Categories
Arts & CultureArts & Culture Features

Slingshot Comedy Night Features Moshe Kasher and More


Interviews with comedians are tricky—especially comedians like Moshe Kasher. Kasher is extremely sarcastic, which basically means his jokes (about, say, never bombing once in his entire career, or waiting for the expiration of his contract with the Zionist cabal that controls the world’s entertainment industry so he can scale back the Jewishness of his act) don’t translate well to print.

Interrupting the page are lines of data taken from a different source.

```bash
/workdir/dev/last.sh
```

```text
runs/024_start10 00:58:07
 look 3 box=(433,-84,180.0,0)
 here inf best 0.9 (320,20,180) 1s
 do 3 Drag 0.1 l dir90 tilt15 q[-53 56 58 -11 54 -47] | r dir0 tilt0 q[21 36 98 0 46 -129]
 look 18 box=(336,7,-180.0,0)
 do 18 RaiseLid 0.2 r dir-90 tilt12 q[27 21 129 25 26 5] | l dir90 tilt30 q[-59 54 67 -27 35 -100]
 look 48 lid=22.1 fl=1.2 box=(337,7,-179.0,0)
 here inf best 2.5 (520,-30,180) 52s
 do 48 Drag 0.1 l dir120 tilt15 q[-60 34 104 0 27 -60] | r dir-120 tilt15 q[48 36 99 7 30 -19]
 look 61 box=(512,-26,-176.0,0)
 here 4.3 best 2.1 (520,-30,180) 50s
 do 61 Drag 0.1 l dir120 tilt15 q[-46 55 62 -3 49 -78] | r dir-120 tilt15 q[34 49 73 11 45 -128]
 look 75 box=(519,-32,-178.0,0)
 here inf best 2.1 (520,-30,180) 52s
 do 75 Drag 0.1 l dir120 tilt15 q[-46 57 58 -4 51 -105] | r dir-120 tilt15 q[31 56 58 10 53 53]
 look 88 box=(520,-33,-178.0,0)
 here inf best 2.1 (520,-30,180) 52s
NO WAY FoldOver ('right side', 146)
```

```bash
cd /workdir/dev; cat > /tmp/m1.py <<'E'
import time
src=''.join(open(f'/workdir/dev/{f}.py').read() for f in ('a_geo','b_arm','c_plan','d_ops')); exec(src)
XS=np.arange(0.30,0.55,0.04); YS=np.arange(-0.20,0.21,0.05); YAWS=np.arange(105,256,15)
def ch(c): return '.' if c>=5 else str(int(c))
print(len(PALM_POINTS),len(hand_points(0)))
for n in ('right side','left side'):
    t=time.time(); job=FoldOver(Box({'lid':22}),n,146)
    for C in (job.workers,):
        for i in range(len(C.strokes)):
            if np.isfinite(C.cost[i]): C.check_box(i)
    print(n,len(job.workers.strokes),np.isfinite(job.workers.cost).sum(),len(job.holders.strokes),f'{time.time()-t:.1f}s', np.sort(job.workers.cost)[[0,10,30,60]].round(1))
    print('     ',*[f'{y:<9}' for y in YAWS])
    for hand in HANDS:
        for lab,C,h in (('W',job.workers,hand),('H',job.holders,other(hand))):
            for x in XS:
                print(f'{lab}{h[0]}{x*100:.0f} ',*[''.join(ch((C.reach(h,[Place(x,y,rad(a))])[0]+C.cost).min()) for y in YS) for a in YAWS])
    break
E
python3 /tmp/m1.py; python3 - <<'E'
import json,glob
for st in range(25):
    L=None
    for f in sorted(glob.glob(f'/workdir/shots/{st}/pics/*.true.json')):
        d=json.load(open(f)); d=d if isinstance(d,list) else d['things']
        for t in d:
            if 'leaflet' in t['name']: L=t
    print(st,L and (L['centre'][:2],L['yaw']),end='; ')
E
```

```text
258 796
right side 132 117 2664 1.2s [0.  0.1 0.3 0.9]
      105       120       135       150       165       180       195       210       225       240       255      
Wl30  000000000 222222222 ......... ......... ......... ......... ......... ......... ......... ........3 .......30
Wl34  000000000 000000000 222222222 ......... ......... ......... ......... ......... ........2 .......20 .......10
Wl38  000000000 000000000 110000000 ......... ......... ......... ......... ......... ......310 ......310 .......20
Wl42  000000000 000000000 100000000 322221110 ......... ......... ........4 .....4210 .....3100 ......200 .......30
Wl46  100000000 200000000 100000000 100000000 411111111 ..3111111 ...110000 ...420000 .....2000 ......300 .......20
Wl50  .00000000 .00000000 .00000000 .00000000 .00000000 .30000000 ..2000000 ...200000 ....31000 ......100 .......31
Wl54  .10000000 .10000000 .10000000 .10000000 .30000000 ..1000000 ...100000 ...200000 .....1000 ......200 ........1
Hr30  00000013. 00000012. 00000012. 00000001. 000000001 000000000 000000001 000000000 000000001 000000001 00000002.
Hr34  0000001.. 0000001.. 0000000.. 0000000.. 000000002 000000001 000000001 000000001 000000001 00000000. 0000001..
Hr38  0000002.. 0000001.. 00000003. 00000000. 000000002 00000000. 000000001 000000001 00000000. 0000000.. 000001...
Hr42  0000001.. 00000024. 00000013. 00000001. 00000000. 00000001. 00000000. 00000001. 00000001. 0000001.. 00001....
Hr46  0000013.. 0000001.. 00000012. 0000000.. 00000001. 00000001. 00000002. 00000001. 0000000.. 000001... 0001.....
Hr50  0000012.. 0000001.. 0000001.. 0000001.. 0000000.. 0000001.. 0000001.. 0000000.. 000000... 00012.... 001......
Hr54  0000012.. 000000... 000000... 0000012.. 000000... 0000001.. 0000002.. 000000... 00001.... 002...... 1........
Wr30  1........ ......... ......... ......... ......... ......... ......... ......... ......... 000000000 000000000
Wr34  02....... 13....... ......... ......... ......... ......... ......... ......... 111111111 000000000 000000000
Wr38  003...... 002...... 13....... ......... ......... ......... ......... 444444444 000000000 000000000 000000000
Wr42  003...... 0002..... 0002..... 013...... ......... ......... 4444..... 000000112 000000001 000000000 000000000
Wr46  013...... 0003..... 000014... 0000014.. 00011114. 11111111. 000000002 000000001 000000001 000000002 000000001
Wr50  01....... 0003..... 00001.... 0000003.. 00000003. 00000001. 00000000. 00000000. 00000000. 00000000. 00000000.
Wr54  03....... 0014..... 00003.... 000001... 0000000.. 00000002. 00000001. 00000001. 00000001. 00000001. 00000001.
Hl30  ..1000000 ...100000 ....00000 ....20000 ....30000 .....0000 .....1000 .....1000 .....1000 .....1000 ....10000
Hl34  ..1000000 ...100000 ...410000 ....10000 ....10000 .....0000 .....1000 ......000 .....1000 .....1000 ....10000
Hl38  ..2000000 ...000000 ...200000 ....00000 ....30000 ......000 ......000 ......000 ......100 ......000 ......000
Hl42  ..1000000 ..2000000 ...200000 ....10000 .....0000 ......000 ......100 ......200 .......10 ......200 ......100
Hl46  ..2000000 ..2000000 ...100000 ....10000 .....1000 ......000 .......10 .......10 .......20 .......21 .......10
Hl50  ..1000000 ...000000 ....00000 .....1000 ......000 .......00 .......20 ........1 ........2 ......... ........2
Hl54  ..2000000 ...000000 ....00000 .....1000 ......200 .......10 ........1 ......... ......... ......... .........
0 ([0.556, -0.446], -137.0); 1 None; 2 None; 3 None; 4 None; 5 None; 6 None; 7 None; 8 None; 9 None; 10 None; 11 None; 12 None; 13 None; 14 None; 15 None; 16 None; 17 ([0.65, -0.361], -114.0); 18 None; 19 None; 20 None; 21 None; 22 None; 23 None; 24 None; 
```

A veteran of countless interviews, Kasher knows this, but he can’t turn off the defense mechanism.

“Every comedian has had the experience of a person latching onto very weird, sincere themes, where you sound like, ‘I’m a self-important, overly serious, saccharine kind of asshole,’” Kasher says. “You just pepper these little jokes in, in the desperate hope that your interview will come off like, ‘This guy knows how to have a good time in an interview.’”

So, without dwelling on specifics, take it from this writer: Kasher actually seems like he knows how to have a good time. In interviews, most comedians tend to either refuse to make jokes, lest they spoil their act or see their humor lost in translation to print, or force prepared and print-tested answers, regardless of whether they address the question asked. But Kasher is off-the-cuff funny in a way few comedians are.

At Slingshot, Kasher is performing with Nate Bargatze, whose sparklingly clean act is a stark contrast to Kasher’s blue-as-the-deep-sea routine, reflecting their divergent backgrounds. Kasher’s act touches on his upbringing, split between Brooklyn with his Hasidic father and Oakland, CA with his atheist hippie mom, as opposed to Bargatze’s, which Kasher describes as an “articulated defense of the Tennessean in him.”

The bill at Slingshot’s Comedy Night also includes Luke Fields and Caleb Synan, who both have Athens ties, and Atlanta’s Cherith Fuller.